The stress sources presented here will focus on two crucial components of high-pressure turbine (HPT), the blades and the disc. These stresses are responsible for the development of failure mechanisms like creep and low cycle fatigue.

Blade Stress Sources

The main stress sources in the HPT blades are the following:

• The centrifugal body force of disc, which is caused due to the rotary inertia field.
• The radial centrifugal load, which is produced by the “dead” mass of the blades, shrouds, etc and acts on the circumference of the disc like a “rim stress”.
• The temperature gradient between the bore and the rim of the disc, in combination with the coefficient of thermal expansion, produces a thermal stress.
• The torque load, which produces shear stresses in the body of the disc. This occurs either by steady-state torque transmission from the turbine to compressor or by the inertia loading creation as the machine speeds up or slows down.
• The bending loads, which act on the disc due to the pressure difference across the stage or due to the gas bending loads on the blades.

The HPT is designed to work at temperatures that are higher than the melting point of the components materials that it is composed. Consequently, apart from improvements in the materials properties that are used, an effective cooling system is required in order to reduce the temperature at acceptable levels. Turbine blades must be made from a material that meets the following requirements:

• It must have a high melting point.
• It should be resistant to oxidation.
• It must have high-temperature strength and microstructure stability.
• It should have low density and high stiffness.
• It must be easily fabricated and with low cost.
• It should have reproducible performances.

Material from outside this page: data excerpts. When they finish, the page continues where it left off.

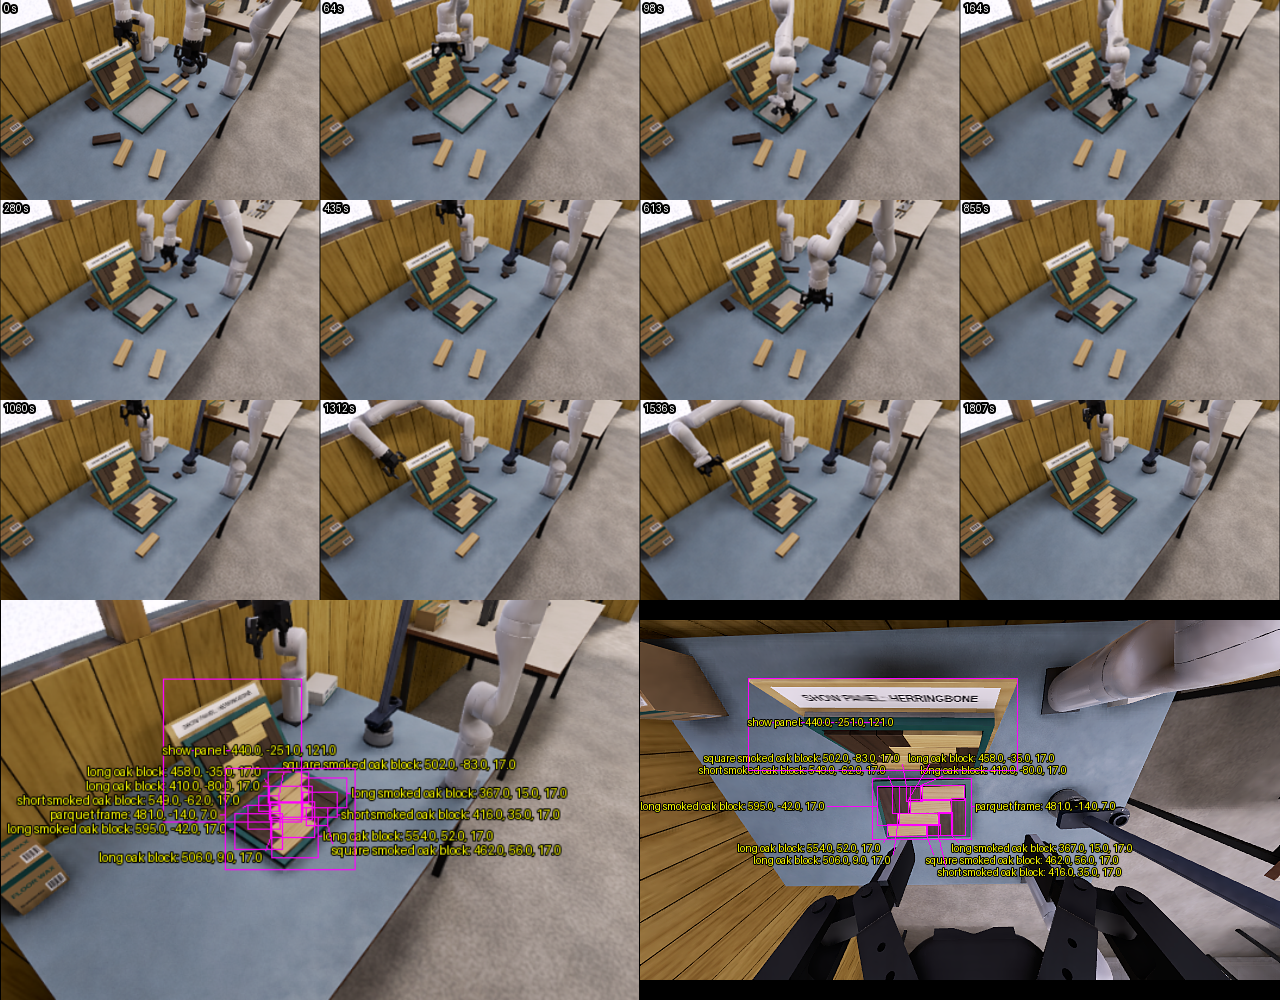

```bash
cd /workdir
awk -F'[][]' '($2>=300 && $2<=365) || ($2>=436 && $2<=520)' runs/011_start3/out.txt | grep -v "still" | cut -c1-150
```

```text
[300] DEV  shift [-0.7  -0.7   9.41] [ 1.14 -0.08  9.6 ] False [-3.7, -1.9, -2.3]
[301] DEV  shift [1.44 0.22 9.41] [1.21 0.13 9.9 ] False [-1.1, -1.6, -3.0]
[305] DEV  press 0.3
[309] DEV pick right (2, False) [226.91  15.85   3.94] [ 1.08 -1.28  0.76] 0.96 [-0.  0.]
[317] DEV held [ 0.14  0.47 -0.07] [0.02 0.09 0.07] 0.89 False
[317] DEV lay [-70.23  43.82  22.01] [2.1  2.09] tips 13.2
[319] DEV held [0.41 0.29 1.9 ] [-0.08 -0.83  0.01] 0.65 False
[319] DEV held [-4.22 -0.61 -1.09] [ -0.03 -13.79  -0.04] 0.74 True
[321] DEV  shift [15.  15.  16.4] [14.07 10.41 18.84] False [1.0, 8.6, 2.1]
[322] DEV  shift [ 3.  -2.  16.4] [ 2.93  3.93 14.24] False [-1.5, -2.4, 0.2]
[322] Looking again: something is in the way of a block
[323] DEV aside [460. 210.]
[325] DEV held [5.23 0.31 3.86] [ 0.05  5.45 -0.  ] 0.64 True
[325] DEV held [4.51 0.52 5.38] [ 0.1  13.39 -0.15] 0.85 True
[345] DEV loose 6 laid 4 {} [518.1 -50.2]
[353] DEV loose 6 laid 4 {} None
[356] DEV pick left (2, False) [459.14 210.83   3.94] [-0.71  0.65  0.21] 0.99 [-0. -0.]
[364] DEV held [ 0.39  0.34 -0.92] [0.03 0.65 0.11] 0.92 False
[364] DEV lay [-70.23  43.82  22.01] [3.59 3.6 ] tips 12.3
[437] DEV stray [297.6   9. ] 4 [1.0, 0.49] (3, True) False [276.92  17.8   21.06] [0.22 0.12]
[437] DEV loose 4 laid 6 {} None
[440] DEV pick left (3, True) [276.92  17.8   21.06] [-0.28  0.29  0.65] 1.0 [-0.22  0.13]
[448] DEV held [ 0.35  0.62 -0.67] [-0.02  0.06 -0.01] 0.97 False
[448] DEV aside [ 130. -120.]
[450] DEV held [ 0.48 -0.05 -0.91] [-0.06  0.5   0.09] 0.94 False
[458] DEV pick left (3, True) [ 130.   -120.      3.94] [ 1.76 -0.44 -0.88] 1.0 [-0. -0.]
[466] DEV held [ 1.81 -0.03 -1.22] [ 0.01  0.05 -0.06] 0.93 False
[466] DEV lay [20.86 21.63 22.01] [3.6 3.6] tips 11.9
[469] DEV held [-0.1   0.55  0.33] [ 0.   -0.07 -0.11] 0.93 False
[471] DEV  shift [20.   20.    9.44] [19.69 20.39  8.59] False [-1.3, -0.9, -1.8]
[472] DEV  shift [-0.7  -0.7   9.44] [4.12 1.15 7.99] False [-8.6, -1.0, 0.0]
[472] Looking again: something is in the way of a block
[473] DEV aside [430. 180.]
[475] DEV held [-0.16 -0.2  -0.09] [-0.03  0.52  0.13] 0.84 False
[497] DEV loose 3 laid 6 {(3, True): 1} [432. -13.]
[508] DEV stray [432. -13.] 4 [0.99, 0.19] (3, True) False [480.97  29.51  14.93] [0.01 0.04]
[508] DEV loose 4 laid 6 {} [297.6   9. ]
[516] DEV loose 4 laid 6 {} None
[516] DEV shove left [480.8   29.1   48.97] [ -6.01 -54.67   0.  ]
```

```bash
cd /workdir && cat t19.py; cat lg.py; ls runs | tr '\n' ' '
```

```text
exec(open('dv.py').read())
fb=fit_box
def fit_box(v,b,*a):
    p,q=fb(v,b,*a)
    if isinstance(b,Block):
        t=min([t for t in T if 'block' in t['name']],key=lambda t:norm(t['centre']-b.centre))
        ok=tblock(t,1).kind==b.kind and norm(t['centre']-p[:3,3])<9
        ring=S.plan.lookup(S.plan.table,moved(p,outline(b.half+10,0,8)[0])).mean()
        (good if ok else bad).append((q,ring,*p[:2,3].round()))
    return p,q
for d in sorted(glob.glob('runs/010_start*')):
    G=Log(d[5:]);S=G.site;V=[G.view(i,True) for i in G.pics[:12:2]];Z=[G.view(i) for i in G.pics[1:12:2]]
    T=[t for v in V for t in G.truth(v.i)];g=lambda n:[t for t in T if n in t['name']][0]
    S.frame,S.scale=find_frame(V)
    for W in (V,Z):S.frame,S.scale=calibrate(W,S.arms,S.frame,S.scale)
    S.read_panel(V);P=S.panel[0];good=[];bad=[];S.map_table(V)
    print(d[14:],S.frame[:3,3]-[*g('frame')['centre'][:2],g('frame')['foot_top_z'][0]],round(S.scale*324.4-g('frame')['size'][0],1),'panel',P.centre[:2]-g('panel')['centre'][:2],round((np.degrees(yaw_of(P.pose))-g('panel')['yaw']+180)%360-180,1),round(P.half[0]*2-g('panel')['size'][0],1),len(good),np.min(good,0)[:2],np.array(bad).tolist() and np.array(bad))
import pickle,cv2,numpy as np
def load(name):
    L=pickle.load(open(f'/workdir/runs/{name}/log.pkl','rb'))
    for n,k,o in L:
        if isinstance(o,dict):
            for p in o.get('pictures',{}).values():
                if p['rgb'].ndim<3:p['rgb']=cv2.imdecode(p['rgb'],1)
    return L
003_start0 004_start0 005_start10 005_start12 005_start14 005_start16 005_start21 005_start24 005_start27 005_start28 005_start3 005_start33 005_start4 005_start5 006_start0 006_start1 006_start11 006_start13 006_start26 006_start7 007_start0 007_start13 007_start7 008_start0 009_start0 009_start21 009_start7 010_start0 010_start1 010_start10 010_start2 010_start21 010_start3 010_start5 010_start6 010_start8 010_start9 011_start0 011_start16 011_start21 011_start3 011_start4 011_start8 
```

The most common materials that meet the above requirements are nickel-based alloys.

Cooling systems for gas turbine engines are constituted of a number of air flow paths, which are parallel to the main gas path. The air that flows within these paths is extracted from the compressor either by slots in the outer casing or by gaps and holes in the drum. The air then is transferred either internally through orifices and labyrinths, or externally by pipes outside of the engine casing. If the air is extracted earlier from the compressor, the performance loss will be lower, due to the less work that has been given to air by the compressor.

A blade cooling technique is the thermal barrier coating (TBC), which is used in combination with other cooling techniques. By adding a thin layer of coating (i.e. zirconia-based ceramic) in the material of the blade the temperature inside the blade falls and the component’s life increases.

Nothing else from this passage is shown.